Paliwo+. PiS chwali się niskimi cenami, ale to nie jego zasługa

- Ceny paliwa za rządów PiS znacznie spadły i wynoszą obecnie ok. 4 zł, a ceny paliwa za rządów PO i PSL wynosiły blisko 6 zł - chwalił się Bogdan Rzońca, szef sejmowej komisji infrastruktury. Problem w tym, że żadna w tym zasługa partii rządzącej. Przypominamy, co składa się na cenę, którą widzimy na dystrybutorze.

Paliwo+. PiS chwali się niskimi cenami, ale to nie jego zasługa
Źródło zdjęć: © WP.PL | Marek Wieliński
Jakub Ceglarz

11.07.2017 | aktual.: 11.07.2017 14:13

Wprowadzenie opłaty drogowej przez PiS budzi spore kontrowersje. Oznaczać ona będzie podwyżki cen paliw po 25 gr na litrze.

Jednak przewodniczący komisji infrastruktury Bogdan Rzońca z PiS chwali się na łamach PAP, że za rządów jego partii litr benzyny kosztuje ok. 4 zł, więc "mamy teraz ten dobry moment, bo mamy niską cenę paliwa". Dobry moment na co? Oczywiście na podwyżki i wprowadzenie nowego podatku.

Problem w tym, że spadek cen to żadna zasługa polityków, którzy nie zrobili absolutnie nic w tym kierunku. A pole manewru władza ma bardzo duże, o czym zresztą politycy PiS chętnie mówili - ale gdy byli w opozycji.

Zresztą tak samo, jak żadną zasługą Donalda Tuska nie było paliwo po 3,70 w grudniu 2008 roku, gdy po wybuchu kryzysu finansowego światowe ceny ropy spadły o prawie 70 proc.

Samego paliwa w paliwie jest bowiem mniej niż połowa. Większość (ok. 57 proc.) to akcyza, podatek VAT oraz opłata paliwowa, które trafiają do budżetu. Obniżka choćby jednego z nich mogłaby spowodować, że tankowalibyśmy nawet nie za 4, a nawet za 3 zł za litr.

Gdy bowiem na dystrybutorze widzimy 4,30 zł za litr benzyny bezołowiowej, to oznacza, że benzyna kosztuje zaledwie… 1,79 zł. Reszta to wspomniane obciążenia publiczne i znikoma marża dystrybutora.

Po wprowadzeniu opłaty drogowej udział danin publicznych w cenie litra paliwa wzrośnie do 60 proc. To mniej więcej tak, jakby zapłacić za litrową wodę mineralną, a wypić zaledwie 400 ml.

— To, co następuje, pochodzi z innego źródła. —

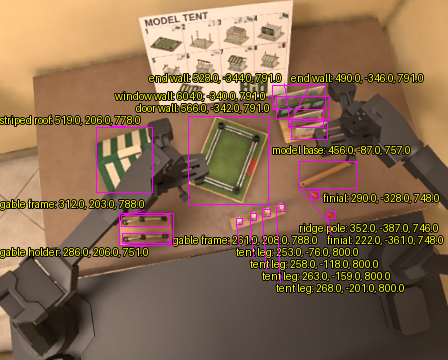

Obecne obniżki ceny paliwa rząd zawdzięczają wyłącznie gigantycznej nadpodaży surowca na świecie, którego cena jeszcze niedawno osiągała historyczne minima.

Teraz co prawda nieco się odbiła od dna, ale wciąż za baryłkę ropy na światowych rynkach trzeba zapłacić ledwie połowę tego co w 2014 roku. Czyli właśnie wtedy, gdy na stacjach paliw oglądaliśmy wspomniane 6 zł.

O czasach, gdy baryłka surowca kosztowała mniej niż 30 dol. możemy na razie zapomnieć. Również za sprawą producentów ropy, którzy robią wszystko, by podnieść jej cenę. Pod koniec maja kraje OPEC i Rosja przedłużyły o 9 miesięcy porozumienie, ograniczające wydobycie.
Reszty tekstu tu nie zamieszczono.